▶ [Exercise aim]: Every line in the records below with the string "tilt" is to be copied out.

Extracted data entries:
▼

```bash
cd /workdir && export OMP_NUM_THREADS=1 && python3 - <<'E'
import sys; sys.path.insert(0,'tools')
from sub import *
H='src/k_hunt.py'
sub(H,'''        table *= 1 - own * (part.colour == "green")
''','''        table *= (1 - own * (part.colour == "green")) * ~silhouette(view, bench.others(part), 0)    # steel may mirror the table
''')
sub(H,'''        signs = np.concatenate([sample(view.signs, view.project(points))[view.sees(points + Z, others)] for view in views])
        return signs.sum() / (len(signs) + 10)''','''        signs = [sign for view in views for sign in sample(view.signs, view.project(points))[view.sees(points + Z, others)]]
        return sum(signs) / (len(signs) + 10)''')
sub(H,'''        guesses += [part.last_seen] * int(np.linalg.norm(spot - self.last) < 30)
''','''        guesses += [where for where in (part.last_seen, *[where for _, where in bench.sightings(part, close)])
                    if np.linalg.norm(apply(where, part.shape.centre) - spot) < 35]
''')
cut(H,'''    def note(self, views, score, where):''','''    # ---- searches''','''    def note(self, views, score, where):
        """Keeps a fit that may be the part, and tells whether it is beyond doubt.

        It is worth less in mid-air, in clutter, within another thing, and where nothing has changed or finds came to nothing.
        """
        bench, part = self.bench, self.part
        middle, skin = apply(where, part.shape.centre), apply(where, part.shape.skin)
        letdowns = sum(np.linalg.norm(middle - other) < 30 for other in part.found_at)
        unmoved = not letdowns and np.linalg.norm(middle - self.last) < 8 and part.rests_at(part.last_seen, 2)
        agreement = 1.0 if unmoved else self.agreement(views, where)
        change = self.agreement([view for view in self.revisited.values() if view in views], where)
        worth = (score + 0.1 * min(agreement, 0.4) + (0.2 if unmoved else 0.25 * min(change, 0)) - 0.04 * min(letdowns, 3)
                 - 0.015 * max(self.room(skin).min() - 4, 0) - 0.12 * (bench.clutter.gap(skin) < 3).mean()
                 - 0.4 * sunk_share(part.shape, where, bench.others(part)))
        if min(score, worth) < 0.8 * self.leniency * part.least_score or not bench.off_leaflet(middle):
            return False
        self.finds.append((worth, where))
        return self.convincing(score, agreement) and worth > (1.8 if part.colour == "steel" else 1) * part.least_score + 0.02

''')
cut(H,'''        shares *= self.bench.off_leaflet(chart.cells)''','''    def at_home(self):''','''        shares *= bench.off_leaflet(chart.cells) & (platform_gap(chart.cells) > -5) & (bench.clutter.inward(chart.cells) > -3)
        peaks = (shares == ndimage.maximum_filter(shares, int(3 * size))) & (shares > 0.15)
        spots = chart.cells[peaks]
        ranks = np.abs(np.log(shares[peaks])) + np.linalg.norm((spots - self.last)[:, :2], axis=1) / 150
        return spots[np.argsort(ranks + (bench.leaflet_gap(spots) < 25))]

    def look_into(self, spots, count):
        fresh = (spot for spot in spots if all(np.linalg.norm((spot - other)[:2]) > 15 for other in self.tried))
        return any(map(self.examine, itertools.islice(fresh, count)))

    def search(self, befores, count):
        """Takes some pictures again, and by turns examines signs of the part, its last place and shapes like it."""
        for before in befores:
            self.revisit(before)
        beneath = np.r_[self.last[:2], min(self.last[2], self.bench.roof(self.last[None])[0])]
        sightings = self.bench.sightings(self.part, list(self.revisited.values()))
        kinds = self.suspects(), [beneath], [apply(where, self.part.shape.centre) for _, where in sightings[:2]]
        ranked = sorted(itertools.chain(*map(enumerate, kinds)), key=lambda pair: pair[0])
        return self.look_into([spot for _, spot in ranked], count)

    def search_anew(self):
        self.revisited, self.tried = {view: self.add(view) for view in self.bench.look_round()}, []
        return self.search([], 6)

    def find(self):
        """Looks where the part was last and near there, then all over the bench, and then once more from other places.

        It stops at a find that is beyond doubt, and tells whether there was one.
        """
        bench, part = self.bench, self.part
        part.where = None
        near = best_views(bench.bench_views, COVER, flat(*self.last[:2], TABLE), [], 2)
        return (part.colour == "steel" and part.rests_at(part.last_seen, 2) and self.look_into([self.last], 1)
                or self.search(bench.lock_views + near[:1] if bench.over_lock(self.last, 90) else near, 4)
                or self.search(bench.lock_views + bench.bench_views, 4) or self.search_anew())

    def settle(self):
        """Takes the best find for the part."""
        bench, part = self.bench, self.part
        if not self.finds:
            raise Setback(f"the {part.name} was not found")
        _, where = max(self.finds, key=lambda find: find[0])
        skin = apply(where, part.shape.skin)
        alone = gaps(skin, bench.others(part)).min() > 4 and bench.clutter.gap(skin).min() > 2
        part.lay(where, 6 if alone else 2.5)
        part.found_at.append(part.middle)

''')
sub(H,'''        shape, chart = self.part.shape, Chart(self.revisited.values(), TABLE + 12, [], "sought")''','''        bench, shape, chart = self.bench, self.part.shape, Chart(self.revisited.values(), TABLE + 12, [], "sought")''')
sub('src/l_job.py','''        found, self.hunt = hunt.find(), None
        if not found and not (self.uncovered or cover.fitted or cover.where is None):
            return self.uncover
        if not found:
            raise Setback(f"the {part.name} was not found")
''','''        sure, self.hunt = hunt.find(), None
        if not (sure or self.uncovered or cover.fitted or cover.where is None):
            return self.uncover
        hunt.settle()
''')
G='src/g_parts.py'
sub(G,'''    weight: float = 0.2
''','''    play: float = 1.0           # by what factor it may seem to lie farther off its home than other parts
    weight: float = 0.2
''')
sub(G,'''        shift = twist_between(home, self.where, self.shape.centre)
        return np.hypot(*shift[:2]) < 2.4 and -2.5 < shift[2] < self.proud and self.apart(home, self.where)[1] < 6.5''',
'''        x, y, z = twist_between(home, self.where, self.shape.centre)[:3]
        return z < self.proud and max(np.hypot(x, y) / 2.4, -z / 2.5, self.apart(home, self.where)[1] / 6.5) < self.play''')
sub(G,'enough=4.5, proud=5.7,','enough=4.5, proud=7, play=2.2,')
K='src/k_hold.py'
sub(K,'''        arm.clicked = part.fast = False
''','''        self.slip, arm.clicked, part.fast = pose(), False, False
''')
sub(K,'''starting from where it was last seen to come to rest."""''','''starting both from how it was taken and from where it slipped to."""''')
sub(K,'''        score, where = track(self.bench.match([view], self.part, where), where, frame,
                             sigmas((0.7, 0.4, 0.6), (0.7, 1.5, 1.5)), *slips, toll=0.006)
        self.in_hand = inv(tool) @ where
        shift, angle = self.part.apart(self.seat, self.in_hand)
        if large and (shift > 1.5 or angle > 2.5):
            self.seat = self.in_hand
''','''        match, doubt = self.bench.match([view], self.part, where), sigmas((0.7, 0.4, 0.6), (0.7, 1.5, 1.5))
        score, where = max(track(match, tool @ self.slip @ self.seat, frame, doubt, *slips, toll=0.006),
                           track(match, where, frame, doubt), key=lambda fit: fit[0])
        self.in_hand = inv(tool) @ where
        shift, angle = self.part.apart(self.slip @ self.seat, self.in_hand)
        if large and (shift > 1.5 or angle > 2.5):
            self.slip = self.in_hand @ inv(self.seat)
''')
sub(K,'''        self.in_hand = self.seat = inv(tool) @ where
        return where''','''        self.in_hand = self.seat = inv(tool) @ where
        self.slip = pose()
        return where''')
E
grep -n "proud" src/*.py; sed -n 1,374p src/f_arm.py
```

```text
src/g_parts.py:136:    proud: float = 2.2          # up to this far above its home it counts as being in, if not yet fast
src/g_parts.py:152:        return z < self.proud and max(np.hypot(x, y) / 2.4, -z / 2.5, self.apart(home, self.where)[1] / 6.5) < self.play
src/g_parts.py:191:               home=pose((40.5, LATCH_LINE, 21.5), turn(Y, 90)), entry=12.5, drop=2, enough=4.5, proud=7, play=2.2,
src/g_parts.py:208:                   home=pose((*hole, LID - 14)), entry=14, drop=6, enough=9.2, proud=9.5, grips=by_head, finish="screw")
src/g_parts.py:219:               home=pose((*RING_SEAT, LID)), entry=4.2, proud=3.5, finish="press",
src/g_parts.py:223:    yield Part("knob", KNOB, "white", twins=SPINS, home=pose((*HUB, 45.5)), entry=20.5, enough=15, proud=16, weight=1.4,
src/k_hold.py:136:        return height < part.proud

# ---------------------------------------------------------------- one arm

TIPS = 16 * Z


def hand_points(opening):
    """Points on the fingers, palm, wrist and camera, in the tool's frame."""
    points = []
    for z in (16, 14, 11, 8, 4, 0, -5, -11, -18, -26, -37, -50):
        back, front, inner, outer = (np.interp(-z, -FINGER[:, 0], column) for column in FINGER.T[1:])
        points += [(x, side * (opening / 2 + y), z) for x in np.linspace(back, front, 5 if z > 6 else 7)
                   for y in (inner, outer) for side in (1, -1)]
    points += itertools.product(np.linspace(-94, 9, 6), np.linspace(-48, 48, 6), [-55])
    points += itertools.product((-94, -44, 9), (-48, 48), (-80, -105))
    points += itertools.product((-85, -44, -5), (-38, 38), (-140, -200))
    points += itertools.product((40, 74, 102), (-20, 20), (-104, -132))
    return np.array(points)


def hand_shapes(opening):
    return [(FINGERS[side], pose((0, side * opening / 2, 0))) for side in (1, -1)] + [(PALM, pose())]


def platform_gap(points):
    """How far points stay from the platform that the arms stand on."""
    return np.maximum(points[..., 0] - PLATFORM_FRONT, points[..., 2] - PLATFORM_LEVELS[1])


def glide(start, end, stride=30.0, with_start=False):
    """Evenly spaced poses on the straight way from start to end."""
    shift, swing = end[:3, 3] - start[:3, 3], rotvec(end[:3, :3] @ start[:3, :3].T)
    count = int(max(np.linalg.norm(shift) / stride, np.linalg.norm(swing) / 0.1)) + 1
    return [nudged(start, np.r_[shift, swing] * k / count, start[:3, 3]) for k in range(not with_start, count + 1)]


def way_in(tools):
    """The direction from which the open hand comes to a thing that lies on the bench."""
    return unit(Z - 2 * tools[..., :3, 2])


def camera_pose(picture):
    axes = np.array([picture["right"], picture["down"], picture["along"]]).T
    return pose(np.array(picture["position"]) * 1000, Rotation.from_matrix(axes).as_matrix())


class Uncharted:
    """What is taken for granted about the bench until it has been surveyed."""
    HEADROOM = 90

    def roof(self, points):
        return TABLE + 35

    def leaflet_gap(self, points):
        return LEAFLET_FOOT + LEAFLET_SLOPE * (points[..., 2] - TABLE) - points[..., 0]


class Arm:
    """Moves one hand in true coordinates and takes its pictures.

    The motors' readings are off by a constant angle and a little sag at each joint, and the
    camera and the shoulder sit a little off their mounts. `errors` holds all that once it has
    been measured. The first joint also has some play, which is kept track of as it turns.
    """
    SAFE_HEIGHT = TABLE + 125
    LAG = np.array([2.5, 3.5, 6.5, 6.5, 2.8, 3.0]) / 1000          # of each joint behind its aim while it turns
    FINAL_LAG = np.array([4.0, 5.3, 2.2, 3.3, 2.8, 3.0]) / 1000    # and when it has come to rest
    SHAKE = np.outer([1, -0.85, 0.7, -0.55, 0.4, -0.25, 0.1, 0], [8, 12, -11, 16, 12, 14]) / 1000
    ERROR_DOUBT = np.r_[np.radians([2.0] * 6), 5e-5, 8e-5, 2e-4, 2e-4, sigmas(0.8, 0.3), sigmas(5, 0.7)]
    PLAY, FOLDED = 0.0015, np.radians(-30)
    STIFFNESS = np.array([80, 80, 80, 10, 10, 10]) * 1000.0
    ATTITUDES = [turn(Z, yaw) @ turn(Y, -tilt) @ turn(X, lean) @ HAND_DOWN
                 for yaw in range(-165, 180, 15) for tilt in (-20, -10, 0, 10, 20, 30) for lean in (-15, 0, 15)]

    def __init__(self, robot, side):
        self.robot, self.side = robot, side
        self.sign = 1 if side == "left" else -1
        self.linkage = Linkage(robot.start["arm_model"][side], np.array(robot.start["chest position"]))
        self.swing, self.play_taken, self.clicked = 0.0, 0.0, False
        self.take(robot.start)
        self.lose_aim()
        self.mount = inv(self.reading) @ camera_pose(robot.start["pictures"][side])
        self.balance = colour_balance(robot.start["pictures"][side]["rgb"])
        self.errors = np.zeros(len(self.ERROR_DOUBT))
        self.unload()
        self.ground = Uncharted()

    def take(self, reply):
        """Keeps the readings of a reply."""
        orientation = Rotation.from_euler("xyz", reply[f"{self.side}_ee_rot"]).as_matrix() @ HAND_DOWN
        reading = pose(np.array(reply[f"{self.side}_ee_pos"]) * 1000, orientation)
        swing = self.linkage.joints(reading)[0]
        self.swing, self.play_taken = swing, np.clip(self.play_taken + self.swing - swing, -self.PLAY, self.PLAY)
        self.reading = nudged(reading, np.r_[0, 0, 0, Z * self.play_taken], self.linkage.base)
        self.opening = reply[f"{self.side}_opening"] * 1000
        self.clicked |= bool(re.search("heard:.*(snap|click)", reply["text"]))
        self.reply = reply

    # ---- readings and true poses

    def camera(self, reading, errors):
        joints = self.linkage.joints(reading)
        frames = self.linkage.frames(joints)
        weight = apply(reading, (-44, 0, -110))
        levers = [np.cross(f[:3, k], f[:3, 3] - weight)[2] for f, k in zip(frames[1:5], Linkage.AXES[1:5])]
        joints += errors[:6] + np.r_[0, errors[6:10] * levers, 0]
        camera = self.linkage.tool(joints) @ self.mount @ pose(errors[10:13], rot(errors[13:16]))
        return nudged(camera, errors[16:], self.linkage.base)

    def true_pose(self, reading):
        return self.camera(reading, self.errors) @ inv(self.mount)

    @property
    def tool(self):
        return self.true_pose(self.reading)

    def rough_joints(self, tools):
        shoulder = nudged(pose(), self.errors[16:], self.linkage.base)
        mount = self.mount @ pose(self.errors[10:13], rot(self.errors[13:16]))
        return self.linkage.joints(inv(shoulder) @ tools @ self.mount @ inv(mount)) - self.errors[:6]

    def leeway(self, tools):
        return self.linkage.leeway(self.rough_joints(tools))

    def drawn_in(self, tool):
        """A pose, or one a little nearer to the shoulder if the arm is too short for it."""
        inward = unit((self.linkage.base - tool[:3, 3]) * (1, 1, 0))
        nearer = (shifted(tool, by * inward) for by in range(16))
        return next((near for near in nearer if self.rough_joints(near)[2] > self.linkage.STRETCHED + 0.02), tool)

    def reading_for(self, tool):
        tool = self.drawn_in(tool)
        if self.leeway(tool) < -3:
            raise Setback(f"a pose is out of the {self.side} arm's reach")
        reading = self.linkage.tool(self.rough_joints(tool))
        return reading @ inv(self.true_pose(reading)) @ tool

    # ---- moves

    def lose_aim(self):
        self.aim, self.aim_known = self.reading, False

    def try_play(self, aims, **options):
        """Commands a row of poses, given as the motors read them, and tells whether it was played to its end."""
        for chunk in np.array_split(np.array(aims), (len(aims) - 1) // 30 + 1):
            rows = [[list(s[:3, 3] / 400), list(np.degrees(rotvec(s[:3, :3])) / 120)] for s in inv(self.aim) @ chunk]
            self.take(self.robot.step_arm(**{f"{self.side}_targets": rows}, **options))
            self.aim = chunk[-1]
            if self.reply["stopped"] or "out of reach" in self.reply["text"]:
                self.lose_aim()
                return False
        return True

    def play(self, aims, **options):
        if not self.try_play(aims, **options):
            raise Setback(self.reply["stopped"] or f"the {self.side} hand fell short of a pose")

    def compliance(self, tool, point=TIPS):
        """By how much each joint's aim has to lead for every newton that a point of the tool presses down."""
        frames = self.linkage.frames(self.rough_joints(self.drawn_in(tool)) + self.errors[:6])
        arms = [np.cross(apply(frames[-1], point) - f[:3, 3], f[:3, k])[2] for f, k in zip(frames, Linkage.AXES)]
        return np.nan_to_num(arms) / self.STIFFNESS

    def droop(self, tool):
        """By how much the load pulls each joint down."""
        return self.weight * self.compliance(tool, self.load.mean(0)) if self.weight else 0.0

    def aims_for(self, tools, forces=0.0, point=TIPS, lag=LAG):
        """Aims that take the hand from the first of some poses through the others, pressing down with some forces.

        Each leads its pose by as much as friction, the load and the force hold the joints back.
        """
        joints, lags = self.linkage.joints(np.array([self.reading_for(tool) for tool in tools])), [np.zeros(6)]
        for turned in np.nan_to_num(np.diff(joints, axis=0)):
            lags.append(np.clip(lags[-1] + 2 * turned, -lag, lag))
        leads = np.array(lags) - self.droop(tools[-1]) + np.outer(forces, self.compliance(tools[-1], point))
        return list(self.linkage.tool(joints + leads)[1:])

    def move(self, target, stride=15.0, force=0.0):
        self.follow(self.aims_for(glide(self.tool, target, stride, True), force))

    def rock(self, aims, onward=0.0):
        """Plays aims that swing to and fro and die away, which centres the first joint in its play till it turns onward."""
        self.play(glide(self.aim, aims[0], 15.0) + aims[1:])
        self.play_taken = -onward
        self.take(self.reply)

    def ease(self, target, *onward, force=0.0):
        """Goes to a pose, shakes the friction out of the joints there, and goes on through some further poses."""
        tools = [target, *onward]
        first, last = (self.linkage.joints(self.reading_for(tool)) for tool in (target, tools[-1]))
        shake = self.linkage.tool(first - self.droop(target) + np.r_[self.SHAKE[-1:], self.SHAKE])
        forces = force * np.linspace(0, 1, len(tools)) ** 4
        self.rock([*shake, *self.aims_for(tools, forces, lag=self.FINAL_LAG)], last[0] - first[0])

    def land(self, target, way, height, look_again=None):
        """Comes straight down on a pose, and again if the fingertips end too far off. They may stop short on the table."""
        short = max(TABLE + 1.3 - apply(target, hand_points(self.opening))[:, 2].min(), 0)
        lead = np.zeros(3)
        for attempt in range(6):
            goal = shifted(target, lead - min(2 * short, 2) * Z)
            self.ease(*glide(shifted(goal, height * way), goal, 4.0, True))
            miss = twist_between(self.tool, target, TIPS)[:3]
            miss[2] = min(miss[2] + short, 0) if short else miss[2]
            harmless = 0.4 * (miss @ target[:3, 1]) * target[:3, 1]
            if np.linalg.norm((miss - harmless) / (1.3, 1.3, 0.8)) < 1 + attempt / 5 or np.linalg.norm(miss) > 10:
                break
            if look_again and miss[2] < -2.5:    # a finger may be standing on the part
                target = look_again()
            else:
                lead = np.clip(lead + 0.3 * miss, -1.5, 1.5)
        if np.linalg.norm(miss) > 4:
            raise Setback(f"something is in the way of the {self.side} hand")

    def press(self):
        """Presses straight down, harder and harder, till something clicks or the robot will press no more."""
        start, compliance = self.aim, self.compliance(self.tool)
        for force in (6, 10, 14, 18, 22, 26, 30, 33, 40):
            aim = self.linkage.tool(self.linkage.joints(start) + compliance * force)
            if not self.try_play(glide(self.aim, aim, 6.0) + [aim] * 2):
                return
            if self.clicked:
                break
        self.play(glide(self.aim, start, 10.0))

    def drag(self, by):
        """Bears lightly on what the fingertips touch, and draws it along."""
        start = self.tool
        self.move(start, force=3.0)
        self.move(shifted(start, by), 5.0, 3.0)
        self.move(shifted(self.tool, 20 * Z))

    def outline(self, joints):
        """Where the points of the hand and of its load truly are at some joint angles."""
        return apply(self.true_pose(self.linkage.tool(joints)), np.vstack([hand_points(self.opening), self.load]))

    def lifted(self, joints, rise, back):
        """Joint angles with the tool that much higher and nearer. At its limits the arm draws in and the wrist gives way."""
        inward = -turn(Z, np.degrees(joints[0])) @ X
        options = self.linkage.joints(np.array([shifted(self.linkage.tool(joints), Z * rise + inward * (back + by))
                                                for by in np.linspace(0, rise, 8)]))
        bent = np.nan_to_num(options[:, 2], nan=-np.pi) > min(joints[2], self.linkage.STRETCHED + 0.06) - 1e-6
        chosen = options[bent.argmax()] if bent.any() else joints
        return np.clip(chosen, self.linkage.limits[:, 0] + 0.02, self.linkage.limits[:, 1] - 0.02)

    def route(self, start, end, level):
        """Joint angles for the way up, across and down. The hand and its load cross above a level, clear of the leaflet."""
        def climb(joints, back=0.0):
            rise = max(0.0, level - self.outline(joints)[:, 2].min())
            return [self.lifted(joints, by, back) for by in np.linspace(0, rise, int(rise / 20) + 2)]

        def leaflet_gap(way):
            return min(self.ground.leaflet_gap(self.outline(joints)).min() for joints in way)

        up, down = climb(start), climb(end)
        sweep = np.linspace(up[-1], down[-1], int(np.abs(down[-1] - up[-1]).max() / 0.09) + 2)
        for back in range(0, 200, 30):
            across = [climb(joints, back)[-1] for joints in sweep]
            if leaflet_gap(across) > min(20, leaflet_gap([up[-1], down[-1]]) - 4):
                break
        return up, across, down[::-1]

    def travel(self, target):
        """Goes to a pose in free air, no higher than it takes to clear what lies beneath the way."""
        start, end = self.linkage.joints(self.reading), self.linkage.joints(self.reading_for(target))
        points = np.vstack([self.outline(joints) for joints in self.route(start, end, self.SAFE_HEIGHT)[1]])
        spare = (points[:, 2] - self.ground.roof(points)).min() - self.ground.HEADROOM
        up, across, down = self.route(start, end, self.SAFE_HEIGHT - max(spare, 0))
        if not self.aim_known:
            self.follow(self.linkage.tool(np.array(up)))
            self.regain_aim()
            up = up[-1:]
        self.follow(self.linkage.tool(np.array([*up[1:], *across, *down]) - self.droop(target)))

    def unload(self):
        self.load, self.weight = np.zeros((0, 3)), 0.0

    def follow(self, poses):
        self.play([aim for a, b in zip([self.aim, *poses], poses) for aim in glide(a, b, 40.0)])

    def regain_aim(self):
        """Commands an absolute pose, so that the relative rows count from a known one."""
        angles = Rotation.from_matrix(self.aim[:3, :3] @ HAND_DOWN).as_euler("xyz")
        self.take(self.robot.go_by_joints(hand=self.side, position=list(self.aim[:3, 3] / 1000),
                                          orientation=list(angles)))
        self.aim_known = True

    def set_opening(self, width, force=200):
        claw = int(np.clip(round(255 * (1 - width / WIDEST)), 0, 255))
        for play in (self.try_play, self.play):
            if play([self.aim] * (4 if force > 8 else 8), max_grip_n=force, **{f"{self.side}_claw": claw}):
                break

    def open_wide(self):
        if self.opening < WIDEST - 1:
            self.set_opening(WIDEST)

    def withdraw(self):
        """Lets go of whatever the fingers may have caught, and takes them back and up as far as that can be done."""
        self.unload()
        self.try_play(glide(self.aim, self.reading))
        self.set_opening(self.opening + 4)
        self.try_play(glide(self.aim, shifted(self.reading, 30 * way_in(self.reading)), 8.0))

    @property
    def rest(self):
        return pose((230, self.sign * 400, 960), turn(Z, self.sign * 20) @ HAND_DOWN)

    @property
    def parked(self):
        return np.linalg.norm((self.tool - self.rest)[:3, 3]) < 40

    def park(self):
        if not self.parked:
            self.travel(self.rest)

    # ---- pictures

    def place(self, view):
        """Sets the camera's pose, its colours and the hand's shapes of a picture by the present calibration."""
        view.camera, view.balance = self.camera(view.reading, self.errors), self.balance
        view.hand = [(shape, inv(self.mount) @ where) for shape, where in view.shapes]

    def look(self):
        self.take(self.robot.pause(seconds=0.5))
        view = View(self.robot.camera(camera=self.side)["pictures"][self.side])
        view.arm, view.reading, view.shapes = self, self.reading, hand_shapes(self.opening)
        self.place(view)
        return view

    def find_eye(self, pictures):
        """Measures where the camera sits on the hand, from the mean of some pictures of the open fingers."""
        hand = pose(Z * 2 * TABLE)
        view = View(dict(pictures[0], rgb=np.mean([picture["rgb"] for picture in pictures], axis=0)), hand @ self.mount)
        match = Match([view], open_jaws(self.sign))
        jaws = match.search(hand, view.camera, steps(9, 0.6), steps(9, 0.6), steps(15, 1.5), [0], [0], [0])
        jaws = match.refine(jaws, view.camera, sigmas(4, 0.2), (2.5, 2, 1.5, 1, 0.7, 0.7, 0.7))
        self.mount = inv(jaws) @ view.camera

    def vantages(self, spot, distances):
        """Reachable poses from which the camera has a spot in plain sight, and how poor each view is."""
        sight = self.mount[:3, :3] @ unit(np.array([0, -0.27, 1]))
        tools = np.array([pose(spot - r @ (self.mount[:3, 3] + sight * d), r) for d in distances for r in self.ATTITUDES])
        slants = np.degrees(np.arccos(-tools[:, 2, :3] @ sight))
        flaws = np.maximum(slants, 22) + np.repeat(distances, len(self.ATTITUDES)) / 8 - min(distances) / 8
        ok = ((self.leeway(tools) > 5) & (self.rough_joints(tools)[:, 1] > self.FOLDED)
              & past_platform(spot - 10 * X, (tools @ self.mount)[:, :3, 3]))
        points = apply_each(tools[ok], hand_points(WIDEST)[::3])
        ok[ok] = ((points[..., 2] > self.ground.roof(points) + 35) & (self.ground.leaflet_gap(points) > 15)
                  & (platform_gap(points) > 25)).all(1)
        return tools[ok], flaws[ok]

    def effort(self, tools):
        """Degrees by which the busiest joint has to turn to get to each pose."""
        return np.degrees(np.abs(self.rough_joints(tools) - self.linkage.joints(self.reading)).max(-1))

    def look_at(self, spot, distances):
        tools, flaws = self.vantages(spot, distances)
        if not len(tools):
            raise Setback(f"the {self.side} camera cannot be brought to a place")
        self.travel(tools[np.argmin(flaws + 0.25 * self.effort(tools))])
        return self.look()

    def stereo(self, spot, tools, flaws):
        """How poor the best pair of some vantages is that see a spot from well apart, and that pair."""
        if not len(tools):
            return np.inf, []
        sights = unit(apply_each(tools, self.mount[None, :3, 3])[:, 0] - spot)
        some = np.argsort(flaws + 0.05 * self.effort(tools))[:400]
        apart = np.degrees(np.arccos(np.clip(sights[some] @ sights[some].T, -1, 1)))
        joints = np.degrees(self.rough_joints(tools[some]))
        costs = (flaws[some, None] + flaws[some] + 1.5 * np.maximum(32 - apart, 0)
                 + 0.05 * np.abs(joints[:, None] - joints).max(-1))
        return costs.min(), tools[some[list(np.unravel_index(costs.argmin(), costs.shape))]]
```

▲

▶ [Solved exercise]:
    ATTITUDES = [turn(Z, yaw) @ turn(Y, -tilt) @ turn(X, lean) @ HAND_DOWN
                 for yaw in range(-165, 180, 15) for tilt in (-20, -10, 0, 10, 20, 30) for lean in (-15, 0, 15)]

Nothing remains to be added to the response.